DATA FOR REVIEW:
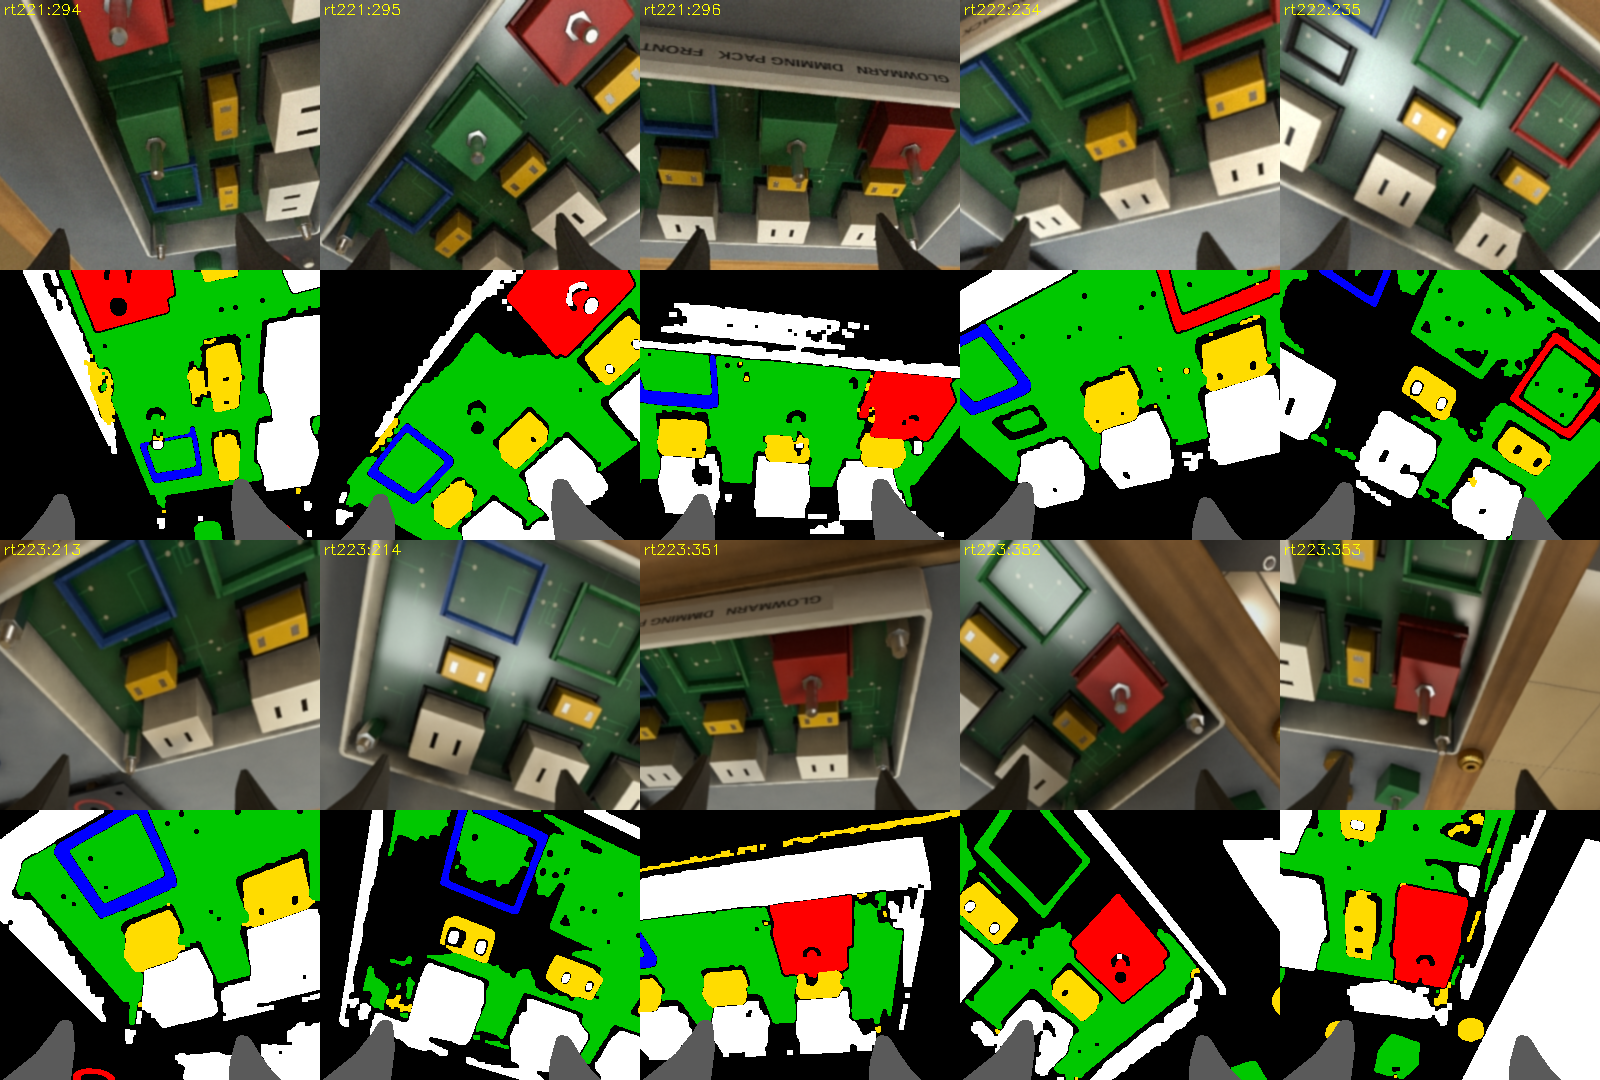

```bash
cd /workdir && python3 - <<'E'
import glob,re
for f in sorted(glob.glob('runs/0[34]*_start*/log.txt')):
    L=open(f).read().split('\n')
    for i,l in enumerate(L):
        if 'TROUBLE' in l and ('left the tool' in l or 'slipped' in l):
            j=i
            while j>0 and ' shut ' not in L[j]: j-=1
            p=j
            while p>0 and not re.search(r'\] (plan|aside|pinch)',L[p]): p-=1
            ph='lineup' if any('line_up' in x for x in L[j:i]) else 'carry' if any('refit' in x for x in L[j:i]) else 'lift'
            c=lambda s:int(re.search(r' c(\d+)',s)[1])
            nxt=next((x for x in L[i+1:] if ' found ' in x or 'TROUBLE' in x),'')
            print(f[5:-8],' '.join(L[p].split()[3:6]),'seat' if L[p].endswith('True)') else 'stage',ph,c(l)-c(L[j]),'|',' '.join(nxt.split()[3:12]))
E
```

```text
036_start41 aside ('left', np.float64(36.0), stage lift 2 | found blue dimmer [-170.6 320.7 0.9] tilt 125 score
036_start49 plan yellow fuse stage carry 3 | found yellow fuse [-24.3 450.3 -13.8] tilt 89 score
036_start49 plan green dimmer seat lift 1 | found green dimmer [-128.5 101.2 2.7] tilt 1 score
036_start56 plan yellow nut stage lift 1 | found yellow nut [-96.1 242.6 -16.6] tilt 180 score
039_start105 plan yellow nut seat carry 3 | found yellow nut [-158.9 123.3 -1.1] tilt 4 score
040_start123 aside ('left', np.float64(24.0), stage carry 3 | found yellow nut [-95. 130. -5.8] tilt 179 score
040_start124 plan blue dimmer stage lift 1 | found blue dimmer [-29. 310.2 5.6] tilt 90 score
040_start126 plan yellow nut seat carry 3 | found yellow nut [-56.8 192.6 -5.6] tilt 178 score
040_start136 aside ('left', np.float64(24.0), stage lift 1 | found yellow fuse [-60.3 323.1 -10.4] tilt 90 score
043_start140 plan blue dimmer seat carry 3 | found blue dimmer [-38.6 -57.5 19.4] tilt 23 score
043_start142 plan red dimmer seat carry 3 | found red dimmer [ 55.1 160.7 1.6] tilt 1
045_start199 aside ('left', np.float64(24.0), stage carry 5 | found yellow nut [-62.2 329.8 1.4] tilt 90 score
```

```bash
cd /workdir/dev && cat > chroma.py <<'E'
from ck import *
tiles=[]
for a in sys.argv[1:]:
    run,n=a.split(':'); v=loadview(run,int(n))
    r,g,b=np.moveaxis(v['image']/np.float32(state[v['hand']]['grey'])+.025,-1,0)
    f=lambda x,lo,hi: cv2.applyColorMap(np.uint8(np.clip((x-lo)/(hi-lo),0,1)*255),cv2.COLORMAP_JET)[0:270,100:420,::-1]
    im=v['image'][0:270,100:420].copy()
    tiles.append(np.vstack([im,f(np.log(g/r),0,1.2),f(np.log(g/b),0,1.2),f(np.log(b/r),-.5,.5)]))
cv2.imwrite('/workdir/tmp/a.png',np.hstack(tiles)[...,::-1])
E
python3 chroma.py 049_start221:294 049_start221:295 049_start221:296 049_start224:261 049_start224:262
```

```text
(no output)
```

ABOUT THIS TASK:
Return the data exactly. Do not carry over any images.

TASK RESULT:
```bash
cd /workdir && python3 - <<'E'
import glob,re
for f in sorted(glob.glob('runs/0[34]*_start*/log.txt')):
    L=open(f).read().split('\n')
    for i,l in enumerate(L):
        if 'TROUBLE' in l and ('left the tool' in l or 'slipped' in l):
            j=i
            while j>0 and ' shut ' not in L[j]: j-=1
            p=j
            while p>0 and not re.search(r'\] (plan|aside|pinch)',L[p]): p-=1
            ph='lineup' if any('line_up' in x for x in L[j:i]) else 'carry' if any('refit' in x for x in L[j:i]) else 'lift'
            c=lambda s:int(re.search(r' c(\d+)',s)[1])
            nxt=next((x for x in L[i+1:] if ' found ' in x or 'TROUBLE' in x),'')
            print(f[5:-8],' '.join(L[p].split()[3:6]),'seat' if L[p].endswith('True)') else 'stage',ph,c(l)-c(L[j]),'|',' '.join(nxt.split()[3:12]))
E
```

```text
036_start41 aside ('left', np.float64(36.0), stage lift 2 | found blue dimmer [-170.6 320.7 0.9] tilt 125 score
036_start49 plan yellow fuse stage carry 3 | found yellow fuse [-24.3 450.3 -13.8] tilt 89 score
036_start49 plan green dimmer seat lift 1 | found green dimmer [-128.5 101.2 2.7] tilt 1 score
036_start56 plan yellow nut stage lift 1 | found yellow nut [-96.1 242.6 -16.6] tilt 180 score
039_start105 plan yellow nut seat carry 3 | found yellow nut [-158.9 123.3 -1.1] tilt 4 score
040_start123 aside ('left', np.float64(24.0), stage carry 3 | found yellow nut [-95. 130. -5.8] tilt 179 score
040_start124 plan blue dimmer stage lift 1 | found blue dimmer [-29. 310.2 5.6] tilt 90 score
040_start126 plan yellow nut seat carry 3 | found yellow nut [-56.8 192.6 -5.6] tilt 178 score
040_start136 aside ('left', np.float64(24.0), stage lift 1 | found yellow fuse [-60.3 323.1 -10.4] tilt 90 score
043_start140 plan blue dimmer seat carry 3 | found blue dimmer [-38.6 -57.5 19.4] tilt 23 score
043_start142 plan red dimmer seat carry 3 | found red dimmer [ 55.1 160.7 1.6] tilt 1
045_start199 aside ('left', np.float64(24.0), stage carry 5 | found yellow nut [-62.2 329.8 1.4] tilt 90 score
```

```bash
cd /workdir/dev && cat > chroma.py <<'E'
from ck import *
tiles=[]
for a in sys.argv[1:]:
    run,n=a.split(':'); v=loadview(run,int(n))
    r,g,b=np.moveaxis(v['image']/np.float32(state[v['hand']]['grey'])+.025,-1,0)
    f=lambda x,lo,hi: cv2.applyColorMap(np.uint8(np.clip((x-lo)/(hi-lo),0,1)*255),cv2.COLORMAP_JET)[0:270,100:420,::-1]
    im=v['image'][0:270,100:420].copy()
    tiles.append(np.vstack([im,f(np.log(g/r),0,1.2),f(np.log(g/b),0,1.2),f(np.log(b/r),-.5,.5)]))
cv2.imwrite('/workdir/tmp/a.png',np.hstack(tiles)[...,::-1])
E
python3 chroma.py 049_start221:294 049_start221:295 049_start221:296 049_start224:261 049_start224:262
```

```text
(no output)
```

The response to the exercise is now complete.